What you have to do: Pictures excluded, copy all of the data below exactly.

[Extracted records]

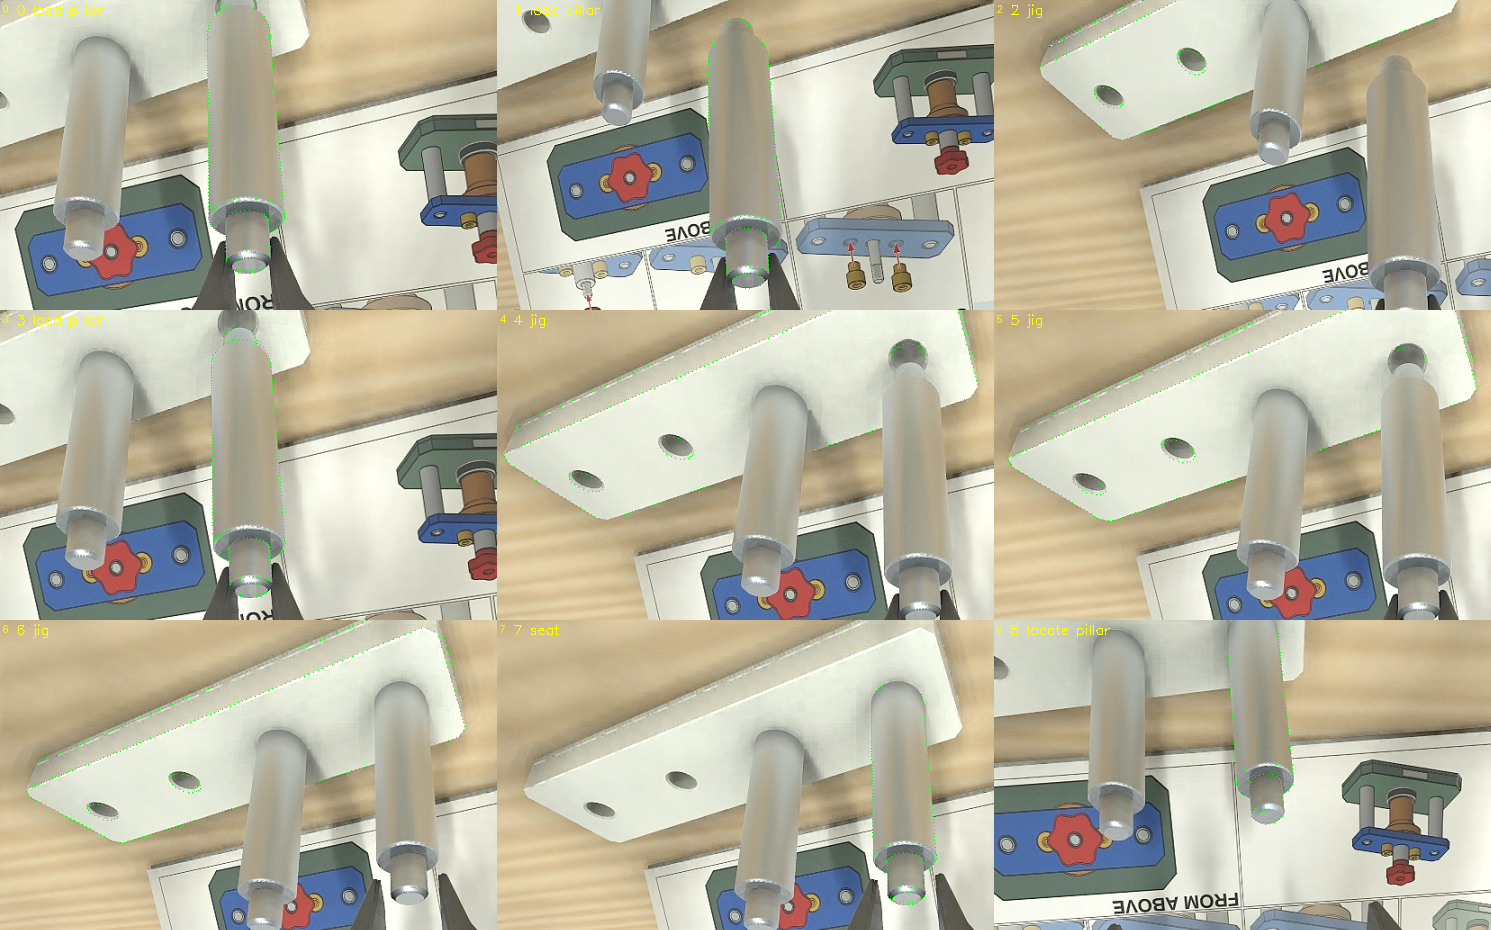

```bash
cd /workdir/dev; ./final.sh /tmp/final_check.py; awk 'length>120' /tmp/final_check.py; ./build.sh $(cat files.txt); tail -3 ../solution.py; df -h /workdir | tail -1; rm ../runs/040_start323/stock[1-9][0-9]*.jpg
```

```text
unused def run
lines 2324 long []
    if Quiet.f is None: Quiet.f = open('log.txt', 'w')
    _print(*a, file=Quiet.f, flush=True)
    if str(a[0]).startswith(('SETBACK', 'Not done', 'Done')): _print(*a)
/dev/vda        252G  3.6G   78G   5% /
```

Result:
```bash
cd /workdir/dev; ./final.sh /tmp/final_check.py; awk 'length>120' /tmp/final_check.py; ./build.sh $(cat files.txt); tail -3 ../solution.py; df -h /workdir | tail -1; rm ../runs/040_start323/stock[1-9][0-9]*.jpg
```

```text
unused def run
lines 2324 long []
    if Quiet.f is None: Quiet.f = open('log.txt', 'w')
    _print(*a, file=Quiet.f, flush=True)
    if str(a[0]).startswith(('SETBACK', 'Not done', 'Done')): _print(*a)
/dev/vda        252G  3.6G   78G   5% /
```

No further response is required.